No Brás, Bexiga e Barra Funda havia um grande número de ruas e travessas que cheiravam permanentemente a lenha e a pão assado em forno de barro.
Noutras ruas, vizinhas da Cantareira, os cheiros eram mais que particulares: de azeitonas pretas em conserva, parmezão, frutas frescas, bacalhau seco, alho, pimenta, cebolas, cravo-da-índia, malagueta.
De lá para cá, esses velhos cheiros se esvaíram.
A efemeridade dos jardins particulares, tanto dos mais pretensiosos como dos caipiras e ingênuos, foi sepultada pela perenidade do concreto armado dos edifícios de apartamentos que verticalizaram a cidade. Entre os espigões, não restou espaço à flores. As rosas da Marechal Deodoro mal sobrevivem á sombra do Minhocão; na Praça Buenos Aires resta pouco mais que grama; e o Siqueira Campos, por milagre preservado e estreitamente cercado por todos os lados, já não tem mais os jasmins que perfumavam a noite.
A rua Direta, como todo o perímetro central, converteu-se num formigueiro que cheira a plástico.
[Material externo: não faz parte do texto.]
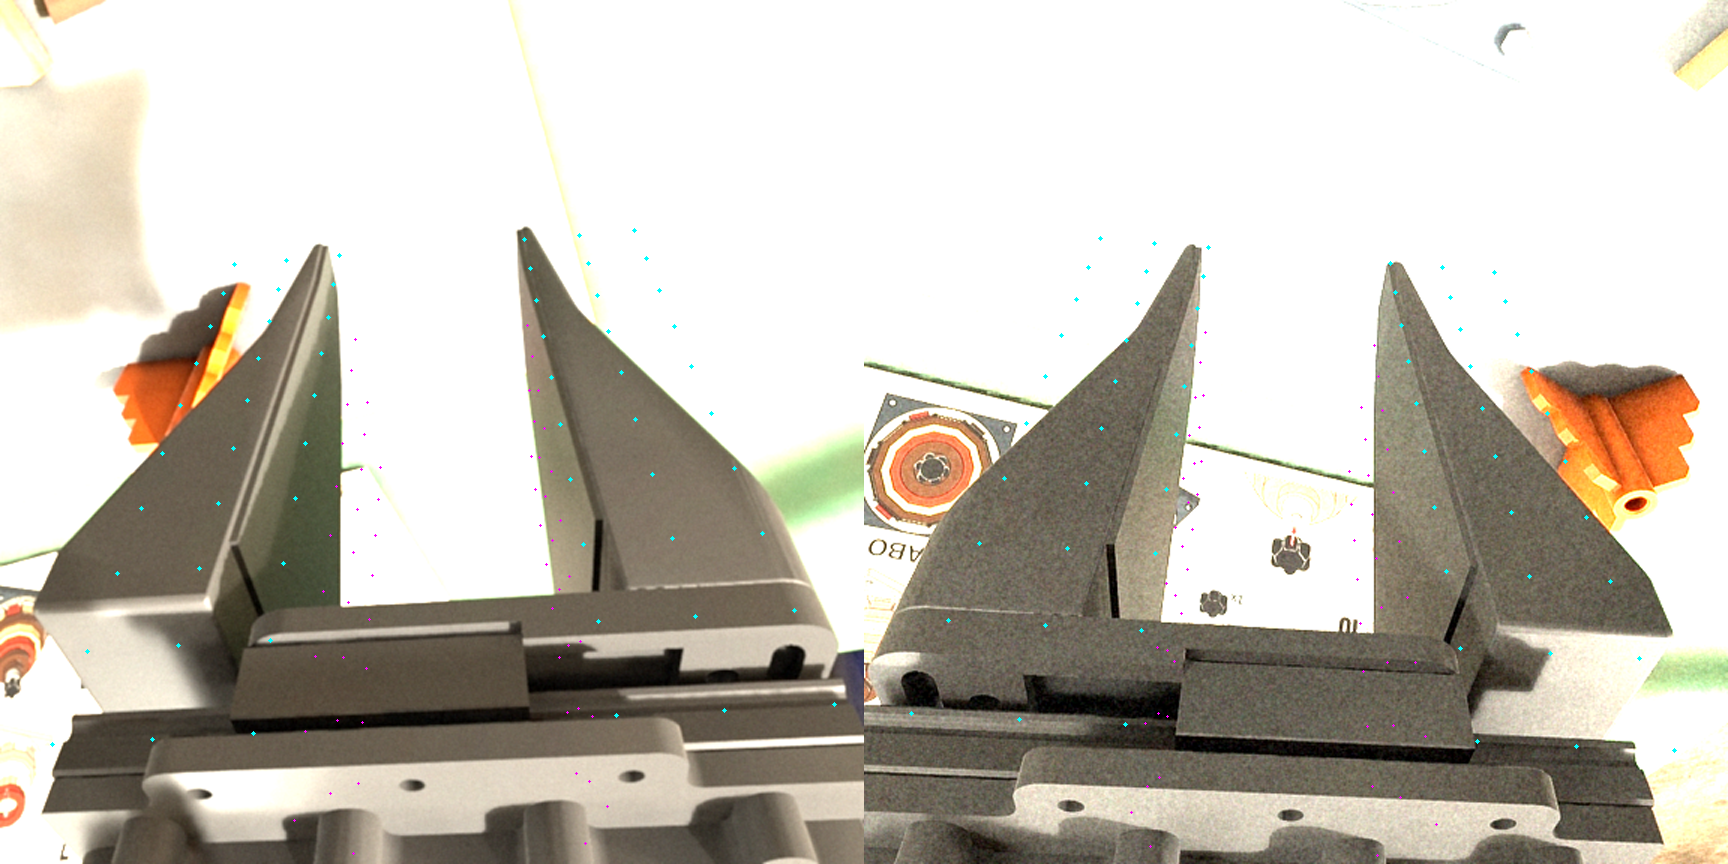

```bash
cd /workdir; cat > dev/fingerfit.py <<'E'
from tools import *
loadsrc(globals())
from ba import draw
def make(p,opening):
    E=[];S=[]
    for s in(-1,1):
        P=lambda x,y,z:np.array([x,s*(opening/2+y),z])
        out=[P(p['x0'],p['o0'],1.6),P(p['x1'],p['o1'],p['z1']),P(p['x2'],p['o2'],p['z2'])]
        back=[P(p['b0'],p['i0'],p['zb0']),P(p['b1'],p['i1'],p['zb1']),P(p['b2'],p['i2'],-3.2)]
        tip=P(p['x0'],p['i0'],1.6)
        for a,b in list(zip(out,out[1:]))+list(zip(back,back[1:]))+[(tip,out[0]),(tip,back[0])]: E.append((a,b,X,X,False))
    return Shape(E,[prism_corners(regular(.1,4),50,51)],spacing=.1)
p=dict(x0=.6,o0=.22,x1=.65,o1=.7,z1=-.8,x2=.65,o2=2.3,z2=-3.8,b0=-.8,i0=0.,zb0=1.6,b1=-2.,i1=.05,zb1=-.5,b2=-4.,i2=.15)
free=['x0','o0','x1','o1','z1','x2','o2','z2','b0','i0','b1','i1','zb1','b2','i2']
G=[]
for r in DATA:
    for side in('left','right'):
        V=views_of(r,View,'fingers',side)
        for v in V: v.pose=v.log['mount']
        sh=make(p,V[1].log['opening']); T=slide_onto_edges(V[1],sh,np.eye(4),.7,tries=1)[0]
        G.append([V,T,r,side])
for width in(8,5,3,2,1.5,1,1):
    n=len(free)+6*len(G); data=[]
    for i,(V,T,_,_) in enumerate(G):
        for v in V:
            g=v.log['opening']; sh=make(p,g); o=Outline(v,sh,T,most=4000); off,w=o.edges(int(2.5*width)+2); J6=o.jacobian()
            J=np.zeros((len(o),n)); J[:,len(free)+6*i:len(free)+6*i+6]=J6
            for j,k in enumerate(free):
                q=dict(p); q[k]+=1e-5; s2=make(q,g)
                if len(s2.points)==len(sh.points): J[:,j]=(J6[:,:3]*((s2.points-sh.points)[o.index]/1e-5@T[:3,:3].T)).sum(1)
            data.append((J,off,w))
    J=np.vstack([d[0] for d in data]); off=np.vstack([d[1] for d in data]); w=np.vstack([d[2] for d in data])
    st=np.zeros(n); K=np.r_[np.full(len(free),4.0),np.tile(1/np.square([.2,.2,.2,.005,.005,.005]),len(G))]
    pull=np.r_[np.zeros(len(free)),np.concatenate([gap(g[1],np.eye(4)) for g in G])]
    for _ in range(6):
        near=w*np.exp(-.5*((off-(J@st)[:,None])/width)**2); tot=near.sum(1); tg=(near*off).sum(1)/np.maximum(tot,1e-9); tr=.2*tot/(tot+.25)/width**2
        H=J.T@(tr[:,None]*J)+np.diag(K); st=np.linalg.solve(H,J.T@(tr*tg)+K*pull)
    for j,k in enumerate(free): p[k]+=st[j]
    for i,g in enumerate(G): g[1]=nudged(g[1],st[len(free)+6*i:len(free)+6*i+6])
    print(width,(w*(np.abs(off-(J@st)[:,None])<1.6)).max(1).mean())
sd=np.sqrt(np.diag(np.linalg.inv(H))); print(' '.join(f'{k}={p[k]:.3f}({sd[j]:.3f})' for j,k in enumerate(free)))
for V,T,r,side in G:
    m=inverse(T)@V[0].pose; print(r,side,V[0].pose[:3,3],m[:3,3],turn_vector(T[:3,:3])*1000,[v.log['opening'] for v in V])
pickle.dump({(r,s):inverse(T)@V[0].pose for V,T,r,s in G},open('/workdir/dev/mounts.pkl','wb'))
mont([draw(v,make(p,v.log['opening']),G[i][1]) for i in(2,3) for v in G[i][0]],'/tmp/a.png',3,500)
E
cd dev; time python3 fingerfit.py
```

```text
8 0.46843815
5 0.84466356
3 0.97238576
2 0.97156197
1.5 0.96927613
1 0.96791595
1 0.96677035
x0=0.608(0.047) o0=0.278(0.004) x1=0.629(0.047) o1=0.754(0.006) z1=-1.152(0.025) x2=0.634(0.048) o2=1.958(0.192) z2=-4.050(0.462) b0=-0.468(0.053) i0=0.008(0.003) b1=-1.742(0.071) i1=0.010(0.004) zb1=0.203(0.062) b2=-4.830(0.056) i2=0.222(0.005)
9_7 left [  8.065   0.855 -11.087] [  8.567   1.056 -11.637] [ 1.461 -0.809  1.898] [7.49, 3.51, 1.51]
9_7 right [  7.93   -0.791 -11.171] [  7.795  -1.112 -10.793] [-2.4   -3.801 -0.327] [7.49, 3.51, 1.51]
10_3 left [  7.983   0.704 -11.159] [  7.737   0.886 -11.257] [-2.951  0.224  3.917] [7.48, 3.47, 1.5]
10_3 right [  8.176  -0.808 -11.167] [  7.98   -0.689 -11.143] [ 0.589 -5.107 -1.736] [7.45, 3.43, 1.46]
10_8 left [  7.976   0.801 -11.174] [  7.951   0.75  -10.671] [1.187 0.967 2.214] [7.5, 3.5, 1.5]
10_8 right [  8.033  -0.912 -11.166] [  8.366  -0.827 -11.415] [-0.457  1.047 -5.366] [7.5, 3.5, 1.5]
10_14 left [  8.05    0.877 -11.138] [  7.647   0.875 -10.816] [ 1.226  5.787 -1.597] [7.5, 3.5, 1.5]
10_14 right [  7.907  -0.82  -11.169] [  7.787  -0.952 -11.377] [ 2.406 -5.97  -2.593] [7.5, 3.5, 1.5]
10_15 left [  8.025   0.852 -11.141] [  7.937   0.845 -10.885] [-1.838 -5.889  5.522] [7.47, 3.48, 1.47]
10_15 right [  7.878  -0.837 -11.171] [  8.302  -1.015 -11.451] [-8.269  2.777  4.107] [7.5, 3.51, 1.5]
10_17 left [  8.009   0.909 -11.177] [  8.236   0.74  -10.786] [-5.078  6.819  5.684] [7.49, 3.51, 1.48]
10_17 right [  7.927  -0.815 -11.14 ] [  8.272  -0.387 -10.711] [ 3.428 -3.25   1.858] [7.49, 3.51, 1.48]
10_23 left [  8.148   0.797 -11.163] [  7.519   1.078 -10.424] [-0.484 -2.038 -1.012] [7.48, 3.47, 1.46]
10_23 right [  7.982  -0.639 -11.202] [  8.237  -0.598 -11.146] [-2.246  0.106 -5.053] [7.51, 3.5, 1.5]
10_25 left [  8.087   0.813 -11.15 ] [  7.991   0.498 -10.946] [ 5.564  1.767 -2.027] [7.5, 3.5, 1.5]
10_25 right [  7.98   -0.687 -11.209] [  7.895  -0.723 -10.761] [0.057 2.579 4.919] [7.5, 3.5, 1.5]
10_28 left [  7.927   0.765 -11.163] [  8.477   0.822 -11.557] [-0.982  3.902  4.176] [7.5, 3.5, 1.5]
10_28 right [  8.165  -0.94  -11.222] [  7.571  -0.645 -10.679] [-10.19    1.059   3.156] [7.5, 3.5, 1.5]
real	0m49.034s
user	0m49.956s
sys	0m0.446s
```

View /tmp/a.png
O pão, bromatado e acondicionado em celofane, já não cheira. Erradicou-se o correr de bibocas da travessa da cachaça, e a velha Barão de Paranapiacaba cheira agora apenas a forró e coisa usada, como mero desdobramento da grande feira nordestina em que se transformou a Sé.
A Sonksen sumiu, a resina substituiu a cera de soalho, o óleo de peroba não dá mais o ar de sua graça e o galante soldadinho Flit retirou-se há muito tempo do serviço ativo.
Na área da Cantareira pouco resta a cheirar nas ruas, pois alho, pimenta, cebola, parmesão fresco, bacalhau seco e afins deixaram de ser expostos á porta, junto às calçadas, e permanecem prudentemente recolhidos ao interior do Mercado ou encafuados seguramente no fundo de depósitos.
Nem mesmo nos bairros persistiu o antigo cheiro dos armazéns de esquina – o velho e familiar odor da combinação de secos e molhados. Foi-se, como foram os próprios armazéns, devorados pelos supermercados, que só recendem, impessoal e quimicamente , a água sanitária e DDT.
Eliminados e varridos os antigos, restou a São Paulo o cheiro – se é que se pode chamá-lo assim – da combinação de gás carbônico, resíduos em suspensão, lixo e venenos vários, integrantes da encardida e cinzenta mortalha de poluição que nos sufoca.
Que fazer?
Nem tudo está perdido. Assim como para os que retêm a memória visual a imagem da criatura há muito amada, os que conservam na auditiva versos das primeiras cantigas, os que preservam a sensação das antigas e furtivas carícias amorosas ou o sabor da primeira pitanga provada, aqueles que não esqueceram os velhos cheiros ainda têm a que se apegar. Embora tida como vulgar e humilde, a memória olfativa também é uma festa móvel e para quem a preserva nem tudo está de todo perdido na cidade que se descaracterizou a ponto de perder até mesmo – quem diria – seu próprio cheiro.
Crônicas escritas entre 1973 e 1993
Frederico Branco (1927-2001) nasceu em São Paulo, no bairro de Higienópolis. Jornalista de O Estádo de São Paulo, Jornal da Tarde e revista Visão. Único livro publicado “Postais Paulistas” em 1993.